Elsevier

Magnetic Resonance Imaging

Volume 64, December 2019, Pages 77-89
Magnetic Resonance Imaging

Original contribution
Automatic brain tissue segmentation in fetal MRI using convolutional neural networks

https://doi.org/10.1016/j.mri.2019.05.020Get rights and content

Abstract

MR images of fetuses allow clinicians to detect brain abnormalities in an early stage of development. The cornerstone of volumetric and morphologic analysis in fetal MRI is segmentation of the fetal brain into different tissue classes. Manual segmentation is cumbersome and time consuming, hence automatic segmentation could substantially simplify the procedure. However, automatic brain tissue segmentation in these scans is challenging owing to artifacts including intensity inhomogeneity, caused in particular by spontaneous fetal movements during the scan. Unlike methods that estimate the bias field to remove intensity inhomogeneity as a preprocessing step to segmentation, we propose to perform segmentation using a convolutional neural network that exploits images with synthetically introduced intensity inhomogeneity as data augmentation. The method first uses a CNN to extract the intracranial volume. Thereafter, another CNN with the same architecture is employed to segment the extracted volume into seven brain tissue classes: cerebellum, basal ganglia and thalami, ventricular cerebrospinal fluid, white matter, brain stem, cortical gray matter and extracerebral cerebrospinal fluid. To make the method applicable to slices showing intensity inhomogeneity artifacts, the training data was augmented by applying a combination of linear gradients with random offsets and orientations to image slices without artifacts. To evaluate the performance of the method, Dice coefficient (DC) and Mean surface distance (MSD) per tissue class were computed between automatic and manual expert annotations. When the training data was enriched by simulated intensity inhomogeneity artifacts, the average achieved DC over all tissue classes and images increased from 0.77 to 0.88, and MSD decreased from 0.78 mm to 0.37 mm. These results demonstrate that the proposed approach can potentially replace or complement preprocessing steps, such as bias field corrections, and thereby improve the segmentation performance.

Introduction

Important neurodevelopmental changes occur in the last trimester of pregnancy, i.e., between 30 and 40 weeks of gestation, including volumetric growth, myelination and cortical gyrification [[1], [2], [3]]. Magnetic resonance imaging (MRI) is widely used to non-invasively assess and monitor the developmental status of the fetal brain in utero [4,5]. The cornerstone of volumetric and morphologic analysis in fetal MRI is the segmentation of the fetal brain into different tissue classes, such as white and gray matter. Performing this segmentation manually, however, is extremely time-consuming and requires a high level of expertise. The reasons are not only the complex convoluted shapes of the different tissues, but also the limited image quality due to imaging artifacts. Fetal MR imaging is particularly challenging in this regard because the receiver coils can only be positioned on the maternal body and not closer to the anatomy of interest. Furthermore, movements of the fetus relative to the mother can only to some extent be controlled and predicted. Especially, fetal motion therefore negatively affects the image quality and causes artifacts such as intensity inhomogeneity (Fig. 1).

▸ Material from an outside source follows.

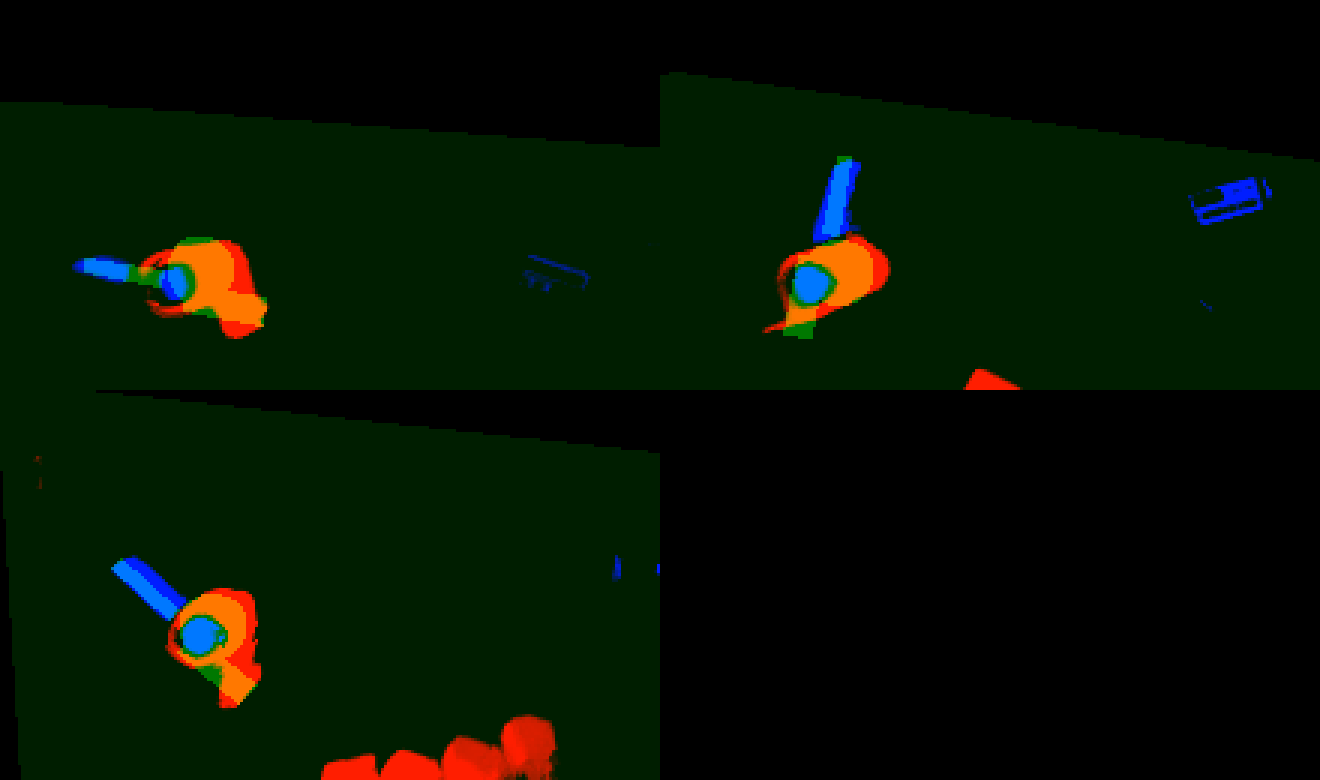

Because manual annotation is very time consuming and additionally hampered by these artifacts, a reliable automatic tissue segmentation tool would provide a valuable alternative, especially if it could give detailed fetal brain tissue segmentations in the presence of artifacts. To cope with imaging artifacts, previous approaches in the literature performed the segmentation in images reconstructed from multiple 2D acquisitions. Most fetal MRI scans are acquired in 2D using single-shot fast spin-echo (SSFSE) sequences [6]. Artifacts such as intensity inhomogeneity may therefore appear only in some slices, e.g., due to movements during acquisition of these slices, but do not have to be present in their immediate neighboring slices as well (Fig. 2). Volumetric reconstruction approaches are typically based on the acquisition of several stacks of 2D slices in axial, sagittal and coronal orientation. These stacks are registered to a common coordinate space so that they can be combined into a single reconstructed 3D volume, thus removing artifacts that affect only some slices and inter-slice inconsistencies [[7], [8], [9], [10], [11]].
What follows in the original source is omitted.